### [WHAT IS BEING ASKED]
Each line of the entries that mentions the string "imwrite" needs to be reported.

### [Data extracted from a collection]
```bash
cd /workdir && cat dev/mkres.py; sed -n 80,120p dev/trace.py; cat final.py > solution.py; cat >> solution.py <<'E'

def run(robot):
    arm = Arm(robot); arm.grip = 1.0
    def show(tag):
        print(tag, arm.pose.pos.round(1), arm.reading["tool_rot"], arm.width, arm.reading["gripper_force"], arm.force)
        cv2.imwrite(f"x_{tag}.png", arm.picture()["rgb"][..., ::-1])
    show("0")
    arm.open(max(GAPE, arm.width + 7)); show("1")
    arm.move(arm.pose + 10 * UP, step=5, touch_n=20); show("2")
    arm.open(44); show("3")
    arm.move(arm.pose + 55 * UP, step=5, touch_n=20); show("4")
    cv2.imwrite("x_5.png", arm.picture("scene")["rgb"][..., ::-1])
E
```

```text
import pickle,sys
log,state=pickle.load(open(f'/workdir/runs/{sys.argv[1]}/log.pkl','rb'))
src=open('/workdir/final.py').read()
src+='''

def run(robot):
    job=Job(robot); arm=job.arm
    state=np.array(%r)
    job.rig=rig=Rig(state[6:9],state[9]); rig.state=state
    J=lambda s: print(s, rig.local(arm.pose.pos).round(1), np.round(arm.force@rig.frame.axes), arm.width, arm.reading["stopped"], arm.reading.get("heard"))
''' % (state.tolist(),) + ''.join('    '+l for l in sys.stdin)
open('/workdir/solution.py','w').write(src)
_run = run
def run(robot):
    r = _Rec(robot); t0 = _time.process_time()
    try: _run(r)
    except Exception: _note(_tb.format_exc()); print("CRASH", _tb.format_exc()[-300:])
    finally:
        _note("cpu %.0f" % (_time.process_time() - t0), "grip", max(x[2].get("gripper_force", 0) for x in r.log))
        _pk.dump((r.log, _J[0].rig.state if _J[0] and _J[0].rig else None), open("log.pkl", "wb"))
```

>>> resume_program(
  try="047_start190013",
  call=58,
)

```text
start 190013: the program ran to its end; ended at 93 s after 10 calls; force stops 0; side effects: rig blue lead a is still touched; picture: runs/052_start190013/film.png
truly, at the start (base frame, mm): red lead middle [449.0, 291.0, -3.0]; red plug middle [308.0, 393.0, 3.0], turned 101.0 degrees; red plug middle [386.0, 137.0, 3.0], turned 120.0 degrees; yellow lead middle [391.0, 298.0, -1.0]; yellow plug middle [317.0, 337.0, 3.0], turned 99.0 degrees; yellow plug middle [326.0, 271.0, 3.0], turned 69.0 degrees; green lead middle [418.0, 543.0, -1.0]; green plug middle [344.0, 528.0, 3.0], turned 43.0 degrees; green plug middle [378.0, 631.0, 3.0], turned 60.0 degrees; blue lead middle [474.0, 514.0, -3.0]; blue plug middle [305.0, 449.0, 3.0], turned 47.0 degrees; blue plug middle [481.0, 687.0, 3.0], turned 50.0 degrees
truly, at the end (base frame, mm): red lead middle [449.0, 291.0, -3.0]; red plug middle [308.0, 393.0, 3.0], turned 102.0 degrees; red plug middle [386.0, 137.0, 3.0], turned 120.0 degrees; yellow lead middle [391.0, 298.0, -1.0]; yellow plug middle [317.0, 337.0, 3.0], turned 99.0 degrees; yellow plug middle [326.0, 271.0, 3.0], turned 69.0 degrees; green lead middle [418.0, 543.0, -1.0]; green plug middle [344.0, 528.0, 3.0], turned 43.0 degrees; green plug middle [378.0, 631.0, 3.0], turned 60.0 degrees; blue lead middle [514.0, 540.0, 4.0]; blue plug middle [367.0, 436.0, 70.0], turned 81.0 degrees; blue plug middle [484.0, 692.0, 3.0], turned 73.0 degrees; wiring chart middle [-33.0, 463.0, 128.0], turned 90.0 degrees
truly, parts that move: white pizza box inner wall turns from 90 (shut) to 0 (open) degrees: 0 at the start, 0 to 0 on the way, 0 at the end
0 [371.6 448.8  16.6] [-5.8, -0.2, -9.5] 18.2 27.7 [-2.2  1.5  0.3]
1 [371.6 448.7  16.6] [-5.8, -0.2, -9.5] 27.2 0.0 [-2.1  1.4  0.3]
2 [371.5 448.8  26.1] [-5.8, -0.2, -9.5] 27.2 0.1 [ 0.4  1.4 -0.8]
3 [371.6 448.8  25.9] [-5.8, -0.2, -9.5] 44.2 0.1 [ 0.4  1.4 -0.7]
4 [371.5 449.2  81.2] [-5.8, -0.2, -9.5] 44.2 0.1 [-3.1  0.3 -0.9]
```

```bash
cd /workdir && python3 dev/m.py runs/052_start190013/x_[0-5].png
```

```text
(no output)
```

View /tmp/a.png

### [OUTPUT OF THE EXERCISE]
        cv2.imwrite(f"x_{tag}.png", arm.picture()["rgb"][..., ::-1])
    cv2.imwrite("x_5.png", arm.picture("scene")["rgb"][..., ::-1])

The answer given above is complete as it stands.